Group velocity, effective mass, density of states

(here I only discuss electrons; for phonons everything is the same except for replacing E = \hbar \omega)

Question: what happens if we apply an external electric field to the crystal:

A reminder from Hamiltonian mechanics:

H = \frac{p^2}{2m} + U(r)

\begin{aligned} \frac{dr}{dt} &= \frac{\partial H(p, r)}{\partial p} \equiv v \\ \frac{dp}{dt} &= -\frac{\partial H(p, r)}{\partial r} \equiv F \end{aligned}

The first equation is velocity, the second equation is force.

Connection to quantum mechanics: p = \hbar k.

If electrons form bands, then in each band H = E(k) + \tilde{U}(r),

where \tilde{U}(r) = -e\mathbf{E} only includes slow variations of the electrostatic potential (the rapidly changing atomic potential is responsible for E(k)):

For electrons in an arbitrary band structure: \hbar^{-1}\partial H/\partial k is the group velocity (same as for phonons).

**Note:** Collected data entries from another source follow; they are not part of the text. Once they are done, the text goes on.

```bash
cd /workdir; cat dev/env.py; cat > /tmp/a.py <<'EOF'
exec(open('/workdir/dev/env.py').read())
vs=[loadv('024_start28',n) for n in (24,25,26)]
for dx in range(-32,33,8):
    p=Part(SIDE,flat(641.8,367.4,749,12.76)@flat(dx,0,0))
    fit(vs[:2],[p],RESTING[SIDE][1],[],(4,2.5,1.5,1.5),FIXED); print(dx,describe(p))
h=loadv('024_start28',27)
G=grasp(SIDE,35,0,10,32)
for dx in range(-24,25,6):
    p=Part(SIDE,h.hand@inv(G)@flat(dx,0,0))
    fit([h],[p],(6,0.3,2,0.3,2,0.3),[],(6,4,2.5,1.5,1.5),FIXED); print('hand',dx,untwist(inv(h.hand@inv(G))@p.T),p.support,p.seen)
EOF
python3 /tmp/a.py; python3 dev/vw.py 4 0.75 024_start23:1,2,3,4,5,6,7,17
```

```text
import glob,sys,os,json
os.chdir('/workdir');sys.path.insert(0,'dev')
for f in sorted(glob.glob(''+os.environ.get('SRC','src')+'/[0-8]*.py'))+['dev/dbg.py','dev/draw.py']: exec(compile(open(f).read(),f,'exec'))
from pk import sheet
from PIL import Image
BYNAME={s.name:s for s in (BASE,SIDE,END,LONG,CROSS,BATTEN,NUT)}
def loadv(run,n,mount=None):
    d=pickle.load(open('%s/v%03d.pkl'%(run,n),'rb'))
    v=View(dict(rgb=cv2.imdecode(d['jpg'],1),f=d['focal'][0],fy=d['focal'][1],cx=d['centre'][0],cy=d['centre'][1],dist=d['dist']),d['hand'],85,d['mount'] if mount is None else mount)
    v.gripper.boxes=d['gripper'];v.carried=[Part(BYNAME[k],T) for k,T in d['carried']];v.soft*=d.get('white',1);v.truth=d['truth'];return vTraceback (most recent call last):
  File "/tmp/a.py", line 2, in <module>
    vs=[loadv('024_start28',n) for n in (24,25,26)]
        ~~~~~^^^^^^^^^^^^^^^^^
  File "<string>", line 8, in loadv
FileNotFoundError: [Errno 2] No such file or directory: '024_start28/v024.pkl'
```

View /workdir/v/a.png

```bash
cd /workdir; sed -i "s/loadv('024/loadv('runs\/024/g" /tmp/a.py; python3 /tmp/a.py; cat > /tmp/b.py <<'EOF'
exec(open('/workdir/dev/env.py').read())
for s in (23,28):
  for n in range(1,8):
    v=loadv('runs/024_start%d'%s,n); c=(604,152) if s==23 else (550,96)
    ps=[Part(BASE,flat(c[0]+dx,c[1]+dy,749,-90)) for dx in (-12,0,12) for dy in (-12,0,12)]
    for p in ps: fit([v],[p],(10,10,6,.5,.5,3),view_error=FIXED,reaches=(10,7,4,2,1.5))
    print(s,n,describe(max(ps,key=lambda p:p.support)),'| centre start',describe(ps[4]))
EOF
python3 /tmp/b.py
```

Another important concept is the effective mass defined using an analogy:

\frac{dv}{dt} = m_{eff}^{-1} F.

Substituting, we get

m_{eff} = \hbar^2\left(\frac{d^2 E(k)}{dk^2}\right)^{-1}

pyplot.figure(figsize=(8, 5))
k = np.linspace(-pi, pi, 300)
meff = 1/np.cos(k)
color = list(matplotlib.rcParams['axes.prop_cycle'])[0]['color']
pyplot.plot(k[meff > 0], meff[meff > 0], c=color)
pyplot.plot(k[meff < 0], meff[meff < 0], c=color)
pyplot.ylim(-5, 5)
pyplot.xlabel('$ka$'); pyplot.ylabel('$m_{eff}$')
pyplot.xticks([-pi, 0, pi], [r'$-\pi$', 0, r'$\pi$']);

density of states

DOS is the number of states per unit energy. In 1D we have g(E) = \sum |dk/dE| = \sum |v|^{-1},

The sum goes over all bands existing at a given energy, positive and negative momenta, and spins.

Using

E = E_0 + 2t \cos(ka),

we get

k = \pm\arccos[(E - E_0) / 2t], and |d k / d E| = [4t^2 - (E - E_0)^2]^{-1/2}.

You can get to this result immediately if you remember the derivative of arccosine. Otherwise you need to go the long way: compute dE/dk as a function of k, express k through E as we did above, and take the inverse.

Also a sanity check: when the energy is close to the bottom of the band, E = E_0 + 2t + \delta E we get g(E) \sim E^{-1/2}, as we would expect in 1D.